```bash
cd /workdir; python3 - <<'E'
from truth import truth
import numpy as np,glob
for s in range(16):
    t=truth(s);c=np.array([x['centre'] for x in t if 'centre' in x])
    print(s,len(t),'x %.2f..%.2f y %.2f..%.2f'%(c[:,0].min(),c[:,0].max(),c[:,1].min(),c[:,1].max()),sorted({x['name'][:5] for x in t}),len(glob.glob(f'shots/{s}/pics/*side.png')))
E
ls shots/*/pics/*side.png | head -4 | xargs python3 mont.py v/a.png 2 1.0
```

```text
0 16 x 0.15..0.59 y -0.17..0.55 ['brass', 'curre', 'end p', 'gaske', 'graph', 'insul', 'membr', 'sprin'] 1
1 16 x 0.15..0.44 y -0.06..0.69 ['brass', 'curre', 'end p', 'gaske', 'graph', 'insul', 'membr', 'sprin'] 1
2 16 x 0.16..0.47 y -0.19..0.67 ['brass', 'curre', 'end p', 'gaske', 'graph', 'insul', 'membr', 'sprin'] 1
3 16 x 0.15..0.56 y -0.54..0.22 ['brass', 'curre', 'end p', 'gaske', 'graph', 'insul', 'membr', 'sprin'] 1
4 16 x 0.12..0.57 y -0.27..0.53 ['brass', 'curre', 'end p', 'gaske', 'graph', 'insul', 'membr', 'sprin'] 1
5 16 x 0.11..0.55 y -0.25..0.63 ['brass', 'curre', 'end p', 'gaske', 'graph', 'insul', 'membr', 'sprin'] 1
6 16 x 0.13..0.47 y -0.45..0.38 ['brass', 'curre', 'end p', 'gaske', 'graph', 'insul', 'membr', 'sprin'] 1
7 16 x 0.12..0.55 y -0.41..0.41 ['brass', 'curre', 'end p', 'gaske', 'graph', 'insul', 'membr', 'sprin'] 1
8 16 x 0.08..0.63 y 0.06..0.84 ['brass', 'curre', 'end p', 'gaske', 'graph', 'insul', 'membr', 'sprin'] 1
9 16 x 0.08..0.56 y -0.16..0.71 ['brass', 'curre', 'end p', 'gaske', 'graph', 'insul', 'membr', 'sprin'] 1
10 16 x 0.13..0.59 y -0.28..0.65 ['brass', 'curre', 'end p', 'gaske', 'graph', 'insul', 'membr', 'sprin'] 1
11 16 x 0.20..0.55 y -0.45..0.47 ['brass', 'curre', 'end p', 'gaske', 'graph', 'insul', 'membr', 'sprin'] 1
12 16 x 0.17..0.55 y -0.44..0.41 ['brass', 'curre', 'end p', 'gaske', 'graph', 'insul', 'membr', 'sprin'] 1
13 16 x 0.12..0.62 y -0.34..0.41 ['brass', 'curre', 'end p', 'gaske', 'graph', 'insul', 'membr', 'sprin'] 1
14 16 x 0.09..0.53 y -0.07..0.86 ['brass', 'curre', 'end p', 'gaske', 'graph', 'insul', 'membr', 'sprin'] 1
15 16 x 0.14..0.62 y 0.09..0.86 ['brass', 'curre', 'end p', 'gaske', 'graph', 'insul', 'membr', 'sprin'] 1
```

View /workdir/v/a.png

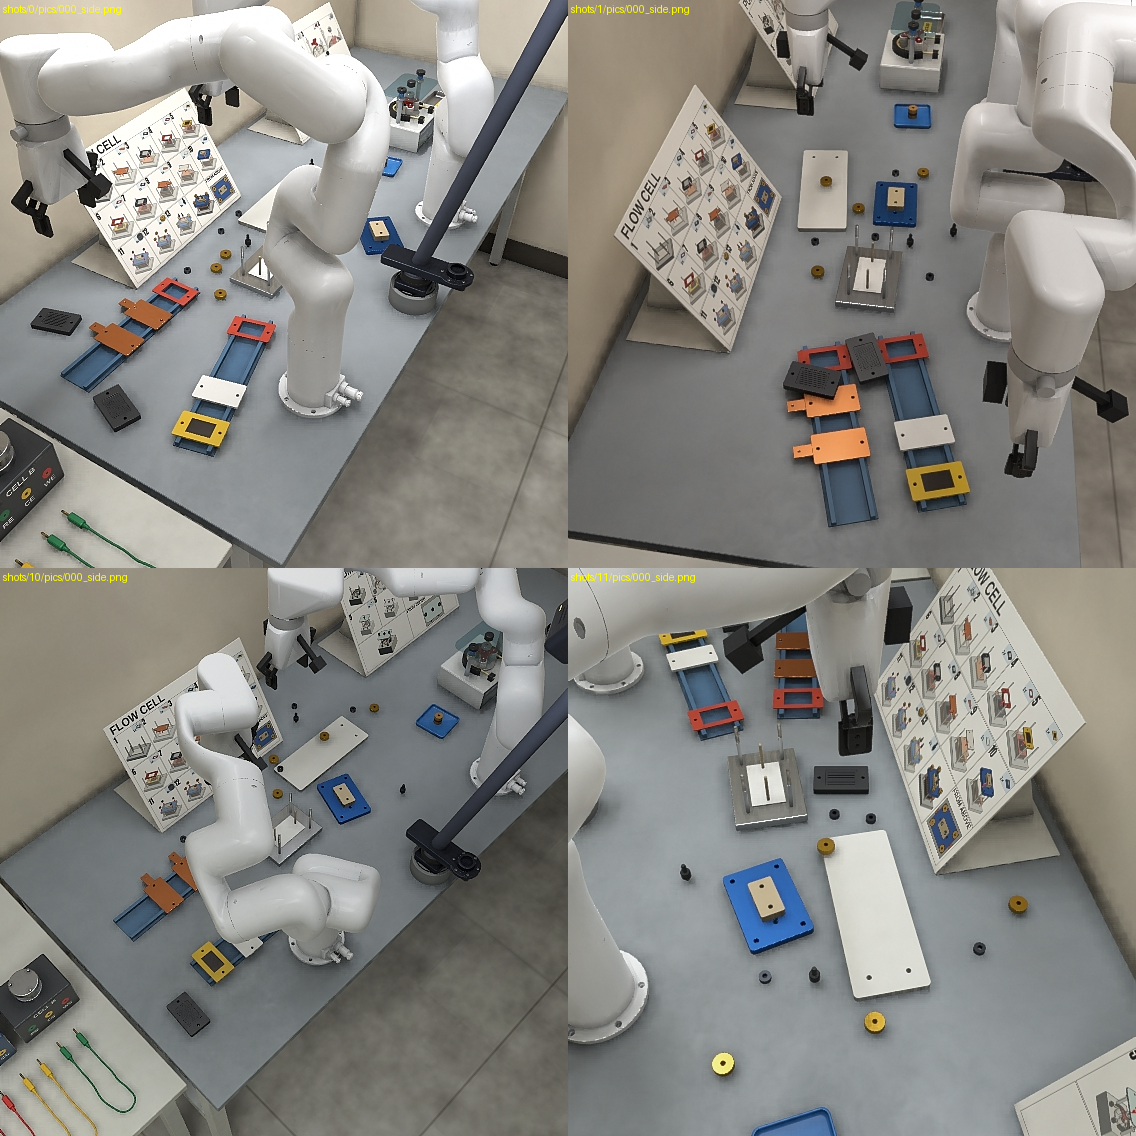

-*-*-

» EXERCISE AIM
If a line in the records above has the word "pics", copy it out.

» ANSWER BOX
    print(s,len(t),'x %.2f..%.2f y %.2f..%.2f'%(c[:,0].min(),c[:,0].max(),c[:,1].min(),c[:,1].max()),sorted({x['name'][:5] for x in t}),len(glob.glob(f'shots/{s}/pics/*side.png')))
ls shots/*/pics/*side.png | head -4 | xargs python3 mont.py v/a.png 2 1.0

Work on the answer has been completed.